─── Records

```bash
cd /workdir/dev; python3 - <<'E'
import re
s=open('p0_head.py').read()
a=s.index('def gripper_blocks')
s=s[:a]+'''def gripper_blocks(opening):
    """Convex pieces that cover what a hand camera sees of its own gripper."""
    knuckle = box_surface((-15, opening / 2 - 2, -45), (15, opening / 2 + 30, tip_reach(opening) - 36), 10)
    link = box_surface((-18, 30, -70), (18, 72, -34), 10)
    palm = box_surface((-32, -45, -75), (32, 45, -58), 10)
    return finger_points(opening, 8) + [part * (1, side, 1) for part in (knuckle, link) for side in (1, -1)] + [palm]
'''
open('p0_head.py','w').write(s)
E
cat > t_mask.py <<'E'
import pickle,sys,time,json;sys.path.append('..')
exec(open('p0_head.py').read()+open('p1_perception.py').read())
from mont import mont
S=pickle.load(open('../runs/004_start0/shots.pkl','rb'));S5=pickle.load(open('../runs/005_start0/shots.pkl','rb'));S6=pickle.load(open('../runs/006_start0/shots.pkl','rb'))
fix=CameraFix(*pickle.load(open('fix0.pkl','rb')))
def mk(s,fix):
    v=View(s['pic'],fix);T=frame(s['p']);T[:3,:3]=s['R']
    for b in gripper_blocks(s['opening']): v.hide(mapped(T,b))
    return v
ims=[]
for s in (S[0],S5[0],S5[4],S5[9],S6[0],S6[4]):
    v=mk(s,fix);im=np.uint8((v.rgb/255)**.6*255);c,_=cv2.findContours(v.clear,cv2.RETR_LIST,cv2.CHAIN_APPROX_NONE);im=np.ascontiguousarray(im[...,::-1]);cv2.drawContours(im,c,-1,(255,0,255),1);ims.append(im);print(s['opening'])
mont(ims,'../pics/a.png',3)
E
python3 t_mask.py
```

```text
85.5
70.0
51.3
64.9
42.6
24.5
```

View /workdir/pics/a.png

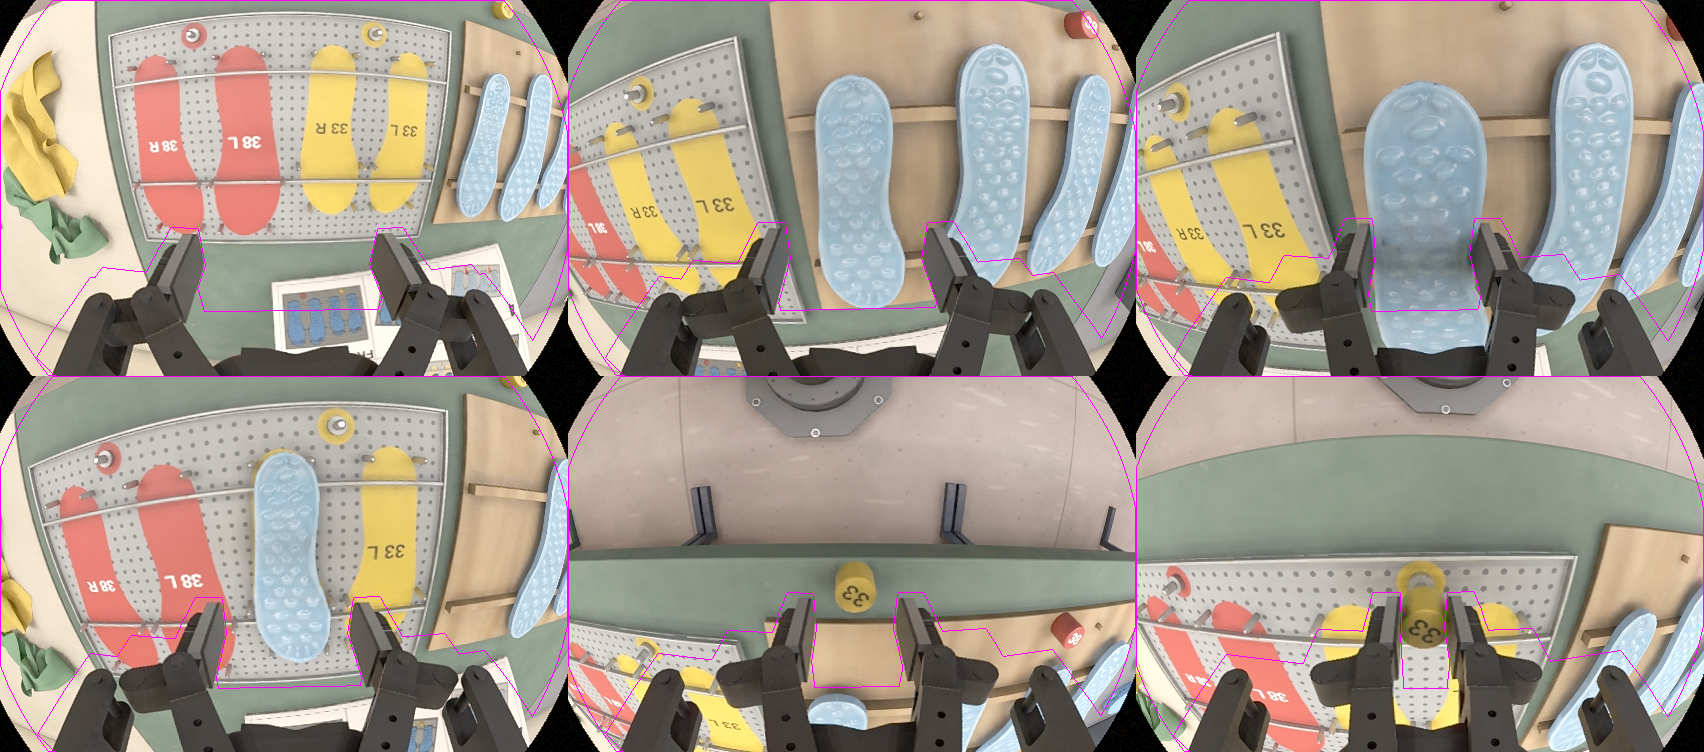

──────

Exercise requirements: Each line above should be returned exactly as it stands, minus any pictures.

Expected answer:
```bash
cd /workdir/dev; python3 - <<'E'
import re
s=open('p0_head.py').read()
a=s.index('def gripper_blocks')
s=s[:a]+'''def gripper_blocks(opening):
    """Convex pieces that cover what a hand camera sees of its own gripper."""
    knuckle = box_surface((-15, opening / 2 - 2, -45), (15, opening / 2 + 30, tip_reach(opening) - 36), 10)
    link = box_surface((-18, 30, -70), (18, 72, -34), 10)
    palm = box_surface((-32, -45, -75), (32, 45, -58), 10)
    return finger_points(opening, 8) + [part * (1, side, 1) for part in (knuckle, link) for side in (1, -1)] + [palm]
'''
open('p0_head.py','w').write(s)
E
cat > t_mask.py <<'E'
import pickle,sys,time,json;sys.path.append('..')
exec(open('p0_head.py').read()+open('p1_perception.py').read())
from mont import mont
S=pickle.load(open('../runs/004_start0/shots.pkl','rb'));S5=pickle.load(open('../runs/005_start0/shots.pkl','rb'));S6=pickle.load(open('../runs/006_start0/shots.pkl','rb'))
fix=CameraFix(*pickle.load(open('fix0.pkl','rb')))
def mk(s,fix):
    v=View(s['pic'],fix);T=frame(s['p']);T[:3,:3]=s['R']
    for b in gripper_blocks(s['opening']): v.hide(mapped(T,b))
    return v
ims=[]
for s in (S[0],S5[0],S5[4],S5[9],S6[0],S6[4]):
    v=mk(s,fix);im=np.uint8((v.rgb/255)**.6*255);c,_=cv2.findContours(v.clear,cv2.RETR_LIST,cv2.CHAIN_APPROX_NONE);im=np.ascontiguousarray(im[...,::-1]);cv2.drawContours(im,c,-1,(255,0,255),1);ims.append(im);print(s['opening'])
mont(ims,'../pics/a.png',3)
E
python3 t_mask.py
```

```text
85.5
70.0
51.3
64.9
42.6
24.5
```

View /workdir/pics/a.png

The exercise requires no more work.